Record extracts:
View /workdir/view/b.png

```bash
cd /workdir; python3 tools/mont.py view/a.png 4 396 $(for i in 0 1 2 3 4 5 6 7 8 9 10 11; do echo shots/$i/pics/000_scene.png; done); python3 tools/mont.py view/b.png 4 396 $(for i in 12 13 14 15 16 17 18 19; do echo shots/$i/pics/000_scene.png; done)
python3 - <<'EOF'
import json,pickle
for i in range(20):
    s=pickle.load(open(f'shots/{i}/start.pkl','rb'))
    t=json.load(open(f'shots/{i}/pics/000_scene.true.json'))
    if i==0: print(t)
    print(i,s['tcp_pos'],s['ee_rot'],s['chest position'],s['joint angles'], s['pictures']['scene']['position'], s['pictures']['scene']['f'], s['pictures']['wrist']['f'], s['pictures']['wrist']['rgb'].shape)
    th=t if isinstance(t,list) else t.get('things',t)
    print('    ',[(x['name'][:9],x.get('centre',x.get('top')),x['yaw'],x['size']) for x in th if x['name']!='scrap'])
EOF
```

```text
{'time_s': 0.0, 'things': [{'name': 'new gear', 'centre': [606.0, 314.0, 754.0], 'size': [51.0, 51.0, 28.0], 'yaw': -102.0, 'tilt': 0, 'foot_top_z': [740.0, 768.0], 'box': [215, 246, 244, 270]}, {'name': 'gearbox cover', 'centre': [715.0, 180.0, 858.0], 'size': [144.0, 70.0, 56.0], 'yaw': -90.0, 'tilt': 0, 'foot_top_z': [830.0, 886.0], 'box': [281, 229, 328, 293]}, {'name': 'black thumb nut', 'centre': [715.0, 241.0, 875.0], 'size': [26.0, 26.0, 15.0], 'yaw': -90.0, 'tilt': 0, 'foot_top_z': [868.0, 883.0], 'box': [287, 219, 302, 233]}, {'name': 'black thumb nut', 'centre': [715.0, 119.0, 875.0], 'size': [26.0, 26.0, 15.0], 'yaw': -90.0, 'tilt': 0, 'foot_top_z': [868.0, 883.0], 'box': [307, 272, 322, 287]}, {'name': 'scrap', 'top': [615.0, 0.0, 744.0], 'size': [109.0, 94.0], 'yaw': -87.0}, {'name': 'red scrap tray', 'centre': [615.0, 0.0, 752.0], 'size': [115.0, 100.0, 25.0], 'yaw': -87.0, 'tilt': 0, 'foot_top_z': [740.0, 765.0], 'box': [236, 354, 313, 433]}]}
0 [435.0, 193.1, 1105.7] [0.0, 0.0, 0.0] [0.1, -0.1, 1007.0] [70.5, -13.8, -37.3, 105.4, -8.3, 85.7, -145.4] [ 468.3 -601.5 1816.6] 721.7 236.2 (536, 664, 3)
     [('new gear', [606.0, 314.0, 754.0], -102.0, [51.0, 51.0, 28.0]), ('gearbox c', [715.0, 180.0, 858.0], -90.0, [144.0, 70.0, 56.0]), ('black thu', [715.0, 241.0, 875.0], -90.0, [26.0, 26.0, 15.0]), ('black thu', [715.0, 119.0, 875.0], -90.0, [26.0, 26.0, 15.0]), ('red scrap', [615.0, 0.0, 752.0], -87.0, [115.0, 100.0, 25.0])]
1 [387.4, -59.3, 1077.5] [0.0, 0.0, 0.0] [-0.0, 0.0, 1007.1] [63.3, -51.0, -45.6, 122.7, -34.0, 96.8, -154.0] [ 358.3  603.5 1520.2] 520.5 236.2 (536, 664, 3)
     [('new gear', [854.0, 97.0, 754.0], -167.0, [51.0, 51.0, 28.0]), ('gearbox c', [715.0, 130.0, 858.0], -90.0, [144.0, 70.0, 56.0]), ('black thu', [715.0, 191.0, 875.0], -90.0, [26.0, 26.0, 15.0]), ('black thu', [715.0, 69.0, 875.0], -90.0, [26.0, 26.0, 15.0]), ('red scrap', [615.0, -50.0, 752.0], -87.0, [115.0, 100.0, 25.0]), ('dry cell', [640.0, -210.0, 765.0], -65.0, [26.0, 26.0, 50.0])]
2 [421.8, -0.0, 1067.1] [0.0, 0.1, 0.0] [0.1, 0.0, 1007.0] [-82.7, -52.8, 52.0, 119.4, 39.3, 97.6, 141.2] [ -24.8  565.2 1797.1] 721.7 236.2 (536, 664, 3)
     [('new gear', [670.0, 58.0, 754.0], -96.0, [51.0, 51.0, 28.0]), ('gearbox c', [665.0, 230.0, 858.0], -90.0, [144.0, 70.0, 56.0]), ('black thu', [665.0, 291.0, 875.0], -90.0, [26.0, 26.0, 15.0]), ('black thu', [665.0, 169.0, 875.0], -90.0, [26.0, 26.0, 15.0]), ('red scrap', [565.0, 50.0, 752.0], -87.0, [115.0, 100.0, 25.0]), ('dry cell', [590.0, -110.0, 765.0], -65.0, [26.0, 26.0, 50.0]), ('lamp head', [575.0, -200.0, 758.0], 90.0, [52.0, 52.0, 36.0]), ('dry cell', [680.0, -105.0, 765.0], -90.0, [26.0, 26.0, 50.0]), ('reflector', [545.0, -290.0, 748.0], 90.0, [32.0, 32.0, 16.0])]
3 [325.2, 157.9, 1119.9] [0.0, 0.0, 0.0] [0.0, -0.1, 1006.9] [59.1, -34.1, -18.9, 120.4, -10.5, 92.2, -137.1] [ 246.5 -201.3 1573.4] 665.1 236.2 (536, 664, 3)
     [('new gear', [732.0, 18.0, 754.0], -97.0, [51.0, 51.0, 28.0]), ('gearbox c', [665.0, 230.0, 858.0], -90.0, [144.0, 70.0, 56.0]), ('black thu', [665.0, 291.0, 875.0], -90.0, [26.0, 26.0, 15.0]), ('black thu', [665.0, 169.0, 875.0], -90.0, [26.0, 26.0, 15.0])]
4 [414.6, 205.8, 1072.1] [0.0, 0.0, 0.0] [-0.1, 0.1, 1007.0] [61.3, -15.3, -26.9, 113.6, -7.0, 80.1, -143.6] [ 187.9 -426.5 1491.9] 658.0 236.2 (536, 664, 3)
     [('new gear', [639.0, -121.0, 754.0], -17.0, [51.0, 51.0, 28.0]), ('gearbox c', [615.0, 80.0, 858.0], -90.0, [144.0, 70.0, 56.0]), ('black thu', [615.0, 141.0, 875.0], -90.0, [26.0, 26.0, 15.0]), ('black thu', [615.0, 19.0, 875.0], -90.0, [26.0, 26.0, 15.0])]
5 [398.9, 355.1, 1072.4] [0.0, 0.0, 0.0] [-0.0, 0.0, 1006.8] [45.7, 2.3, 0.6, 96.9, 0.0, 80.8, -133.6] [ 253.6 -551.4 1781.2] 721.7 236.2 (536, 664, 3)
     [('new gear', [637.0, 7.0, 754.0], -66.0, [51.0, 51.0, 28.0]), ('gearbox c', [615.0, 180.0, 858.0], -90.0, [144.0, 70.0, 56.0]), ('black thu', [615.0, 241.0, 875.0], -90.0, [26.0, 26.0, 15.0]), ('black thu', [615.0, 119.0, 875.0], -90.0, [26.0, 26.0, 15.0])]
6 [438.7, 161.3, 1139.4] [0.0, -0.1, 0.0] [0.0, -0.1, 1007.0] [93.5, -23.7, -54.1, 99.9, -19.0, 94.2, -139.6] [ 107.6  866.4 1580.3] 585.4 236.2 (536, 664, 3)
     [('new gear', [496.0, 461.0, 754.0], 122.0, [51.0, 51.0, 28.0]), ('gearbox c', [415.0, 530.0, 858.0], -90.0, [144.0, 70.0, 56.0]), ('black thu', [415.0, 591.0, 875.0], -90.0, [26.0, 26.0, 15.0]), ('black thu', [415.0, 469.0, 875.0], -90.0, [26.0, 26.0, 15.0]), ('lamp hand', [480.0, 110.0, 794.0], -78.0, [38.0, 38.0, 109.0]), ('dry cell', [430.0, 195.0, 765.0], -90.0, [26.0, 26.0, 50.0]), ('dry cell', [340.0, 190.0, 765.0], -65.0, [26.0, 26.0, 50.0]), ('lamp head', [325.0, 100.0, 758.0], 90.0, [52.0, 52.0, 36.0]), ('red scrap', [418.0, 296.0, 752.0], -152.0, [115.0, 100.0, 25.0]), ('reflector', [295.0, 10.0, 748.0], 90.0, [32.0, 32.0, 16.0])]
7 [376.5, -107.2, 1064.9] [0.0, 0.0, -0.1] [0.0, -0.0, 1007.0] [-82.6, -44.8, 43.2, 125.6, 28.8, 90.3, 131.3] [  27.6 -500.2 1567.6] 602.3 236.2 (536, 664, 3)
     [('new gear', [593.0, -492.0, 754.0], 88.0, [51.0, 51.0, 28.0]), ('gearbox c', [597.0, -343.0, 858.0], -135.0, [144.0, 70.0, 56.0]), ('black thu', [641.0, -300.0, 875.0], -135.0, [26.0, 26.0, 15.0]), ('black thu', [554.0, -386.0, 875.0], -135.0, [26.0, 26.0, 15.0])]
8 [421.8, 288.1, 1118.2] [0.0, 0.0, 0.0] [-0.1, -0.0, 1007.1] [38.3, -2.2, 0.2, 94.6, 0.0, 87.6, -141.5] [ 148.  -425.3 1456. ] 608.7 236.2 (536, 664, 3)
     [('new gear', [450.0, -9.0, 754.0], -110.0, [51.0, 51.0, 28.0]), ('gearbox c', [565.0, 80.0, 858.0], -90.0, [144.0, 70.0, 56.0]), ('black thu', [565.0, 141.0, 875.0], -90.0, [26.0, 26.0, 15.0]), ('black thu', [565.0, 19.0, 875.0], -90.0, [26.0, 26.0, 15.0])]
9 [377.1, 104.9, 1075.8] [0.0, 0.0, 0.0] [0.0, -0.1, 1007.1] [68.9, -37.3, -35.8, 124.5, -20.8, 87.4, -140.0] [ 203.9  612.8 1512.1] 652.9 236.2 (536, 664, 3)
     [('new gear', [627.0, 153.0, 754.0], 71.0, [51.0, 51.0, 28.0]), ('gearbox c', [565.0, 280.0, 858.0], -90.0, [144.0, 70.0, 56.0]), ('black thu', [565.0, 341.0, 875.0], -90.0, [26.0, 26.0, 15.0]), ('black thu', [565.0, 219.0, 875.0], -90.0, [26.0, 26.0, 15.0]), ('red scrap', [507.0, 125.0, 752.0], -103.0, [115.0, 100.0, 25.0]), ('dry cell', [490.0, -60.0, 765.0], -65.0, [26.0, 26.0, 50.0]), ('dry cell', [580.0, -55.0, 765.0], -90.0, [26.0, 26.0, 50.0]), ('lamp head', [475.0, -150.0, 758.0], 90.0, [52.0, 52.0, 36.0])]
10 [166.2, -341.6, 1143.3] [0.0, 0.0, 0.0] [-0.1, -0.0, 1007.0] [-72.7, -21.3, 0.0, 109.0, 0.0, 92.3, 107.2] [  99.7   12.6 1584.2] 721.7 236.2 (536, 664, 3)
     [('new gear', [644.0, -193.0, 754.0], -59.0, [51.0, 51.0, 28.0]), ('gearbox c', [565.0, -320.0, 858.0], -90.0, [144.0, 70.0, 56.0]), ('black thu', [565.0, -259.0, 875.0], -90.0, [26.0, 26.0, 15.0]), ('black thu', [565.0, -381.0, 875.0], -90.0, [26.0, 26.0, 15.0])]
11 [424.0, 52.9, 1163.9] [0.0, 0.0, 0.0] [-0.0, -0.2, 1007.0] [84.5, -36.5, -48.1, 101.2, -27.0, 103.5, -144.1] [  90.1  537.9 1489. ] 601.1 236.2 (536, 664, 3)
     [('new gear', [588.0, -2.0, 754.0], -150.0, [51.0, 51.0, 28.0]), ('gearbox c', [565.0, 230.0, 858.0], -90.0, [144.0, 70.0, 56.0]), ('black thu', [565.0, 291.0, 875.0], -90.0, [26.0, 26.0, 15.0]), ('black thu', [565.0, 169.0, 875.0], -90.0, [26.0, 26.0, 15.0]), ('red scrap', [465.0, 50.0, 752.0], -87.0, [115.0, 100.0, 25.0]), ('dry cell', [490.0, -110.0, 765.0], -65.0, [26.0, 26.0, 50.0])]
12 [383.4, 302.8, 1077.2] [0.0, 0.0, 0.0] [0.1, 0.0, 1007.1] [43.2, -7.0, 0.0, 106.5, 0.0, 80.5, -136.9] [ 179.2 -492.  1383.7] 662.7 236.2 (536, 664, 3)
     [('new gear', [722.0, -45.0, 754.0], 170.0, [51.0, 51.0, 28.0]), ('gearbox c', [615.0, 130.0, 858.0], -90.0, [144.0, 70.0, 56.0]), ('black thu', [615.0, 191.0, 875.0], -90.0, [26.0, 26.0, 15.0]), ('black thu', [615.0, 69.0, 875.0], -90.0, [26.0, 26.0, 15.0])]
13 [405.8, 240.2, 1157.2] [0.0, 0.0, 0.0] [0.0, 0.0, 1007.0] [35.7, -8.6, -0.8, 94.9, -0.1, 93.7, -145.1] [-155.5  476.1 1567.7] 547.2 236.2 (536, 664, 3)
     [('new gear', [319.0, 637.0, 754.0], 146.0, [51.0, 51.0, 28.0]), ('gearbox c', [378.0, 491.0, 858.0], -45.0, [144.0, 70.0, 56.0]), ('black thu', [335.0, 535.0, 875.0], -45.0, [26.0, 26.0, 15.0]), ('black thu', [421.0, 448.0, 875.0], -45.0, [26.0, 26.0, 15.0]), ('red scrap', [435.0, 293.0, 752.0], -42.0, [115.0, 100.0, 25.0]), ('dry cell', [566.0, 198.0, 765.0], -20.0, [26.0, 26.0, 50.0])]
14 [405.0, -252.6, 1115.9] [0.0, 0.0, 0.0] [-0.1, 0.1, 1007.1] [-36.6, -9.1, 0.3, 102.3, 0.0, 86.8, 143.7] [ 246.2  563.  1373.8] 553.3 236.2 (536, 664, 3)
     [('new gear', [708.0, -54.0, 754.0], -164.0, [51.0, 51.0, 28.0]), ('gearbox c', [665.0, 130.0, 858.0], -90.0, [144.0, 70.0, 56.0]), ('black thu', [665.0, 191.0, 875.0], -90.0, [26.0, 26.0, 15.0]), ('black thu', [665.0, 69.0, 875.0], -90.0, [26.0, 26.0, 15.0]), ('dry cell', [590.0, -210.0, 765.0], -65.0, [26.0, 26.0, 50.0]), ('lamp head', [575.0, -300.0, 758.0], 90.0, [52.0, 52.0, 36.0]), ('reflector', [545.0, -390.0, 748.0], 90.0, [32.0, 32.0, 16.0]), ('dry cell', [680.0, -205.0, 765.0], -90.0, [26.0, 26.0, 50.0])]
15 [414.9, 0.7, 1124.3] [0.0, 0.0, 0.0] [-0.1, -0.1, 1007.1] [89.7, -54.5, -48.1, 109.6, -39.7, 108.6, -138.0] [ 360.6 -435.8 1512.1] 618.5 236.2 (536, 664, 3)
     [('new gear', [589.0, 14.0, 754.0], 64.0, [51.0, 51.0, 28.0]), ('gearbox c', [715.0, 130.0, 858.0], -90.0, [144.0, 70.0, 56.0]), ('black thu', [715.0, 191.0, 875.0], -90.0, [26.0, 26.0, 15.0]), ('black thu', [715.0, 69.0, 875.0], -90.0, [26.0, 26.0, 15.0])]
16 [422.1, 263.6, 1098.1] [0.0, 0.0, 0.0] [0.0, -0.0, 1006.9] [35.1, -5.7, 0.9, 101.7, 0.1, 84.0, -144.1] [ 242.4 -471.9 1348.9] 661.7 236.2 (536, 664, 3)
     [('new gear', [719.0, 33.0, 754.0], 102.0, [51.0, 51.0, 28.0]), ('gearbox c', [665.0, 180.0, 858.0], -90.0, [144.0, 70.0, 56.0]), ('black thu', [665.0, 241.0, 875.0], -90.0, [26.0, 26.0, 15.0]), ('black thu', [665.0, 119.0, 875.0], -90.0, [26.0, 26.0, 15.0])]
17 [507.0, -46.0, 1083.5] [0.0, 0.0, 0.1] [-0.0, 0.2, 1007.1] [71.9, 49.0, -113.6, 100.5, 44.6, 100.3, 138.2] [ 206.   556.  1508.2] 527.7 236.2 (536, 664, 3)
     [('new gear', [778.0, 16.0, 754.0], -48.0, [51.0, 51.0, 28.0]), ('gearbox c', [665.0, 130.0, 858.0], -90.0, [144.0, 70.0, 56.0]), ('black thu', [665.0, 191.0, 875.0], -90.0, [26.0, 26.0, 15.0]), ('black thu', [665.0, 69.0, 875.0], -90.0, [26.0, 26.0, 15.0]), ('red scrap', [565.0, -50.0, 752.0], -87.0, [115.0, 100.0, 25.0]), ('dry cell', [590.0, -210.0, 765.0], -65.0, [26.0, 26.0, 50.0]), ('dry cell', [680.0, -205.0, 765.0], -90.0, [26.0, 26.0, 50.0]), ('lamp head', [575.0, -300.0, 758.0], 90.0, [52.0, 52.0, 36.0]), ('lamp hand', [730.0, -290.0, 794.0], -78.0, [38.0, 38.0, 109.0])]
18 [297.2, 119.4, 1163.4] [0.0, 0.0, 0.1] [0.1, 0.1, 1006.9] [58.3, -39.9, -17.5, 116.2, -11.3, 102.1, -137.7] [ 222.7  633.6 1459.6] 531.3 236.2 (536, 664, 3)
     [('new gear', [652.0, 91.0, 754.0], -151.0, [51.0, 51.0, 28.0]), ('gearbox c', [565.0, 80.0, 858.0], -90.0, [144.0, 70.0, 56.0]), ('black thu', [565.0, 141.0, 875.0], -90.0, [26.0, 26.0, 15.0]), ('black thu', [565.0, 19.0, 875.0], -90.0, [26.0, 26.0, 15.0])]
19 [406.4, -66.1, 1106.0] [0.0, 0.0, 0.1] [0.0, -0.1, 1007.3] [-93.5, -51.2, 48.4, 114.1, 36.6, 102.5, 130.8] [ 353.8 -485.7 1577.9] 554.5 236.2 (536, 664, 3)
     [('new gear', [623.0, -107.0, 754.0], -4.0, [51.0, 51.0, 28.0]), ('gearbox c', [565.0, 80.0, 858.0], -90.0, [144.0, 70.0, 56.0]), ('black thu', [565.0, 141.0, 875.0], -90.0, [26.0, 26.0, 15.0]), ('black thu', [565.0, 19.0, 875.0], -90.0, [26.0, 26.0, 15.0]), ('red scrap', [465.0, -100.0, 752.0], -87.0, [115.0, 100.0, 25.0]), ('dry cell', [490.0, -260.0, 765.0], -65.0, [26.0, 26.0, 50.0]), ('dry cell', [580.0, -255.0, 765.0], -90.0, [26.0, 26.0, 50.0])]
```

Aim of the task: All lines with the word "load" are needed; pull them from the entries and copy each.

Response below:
    s=pickle.load(open(f'shots/{i}/start.pkl','rb'))
    t=json.load(open(f'shots/{i}/pics/000_scene.true.json'))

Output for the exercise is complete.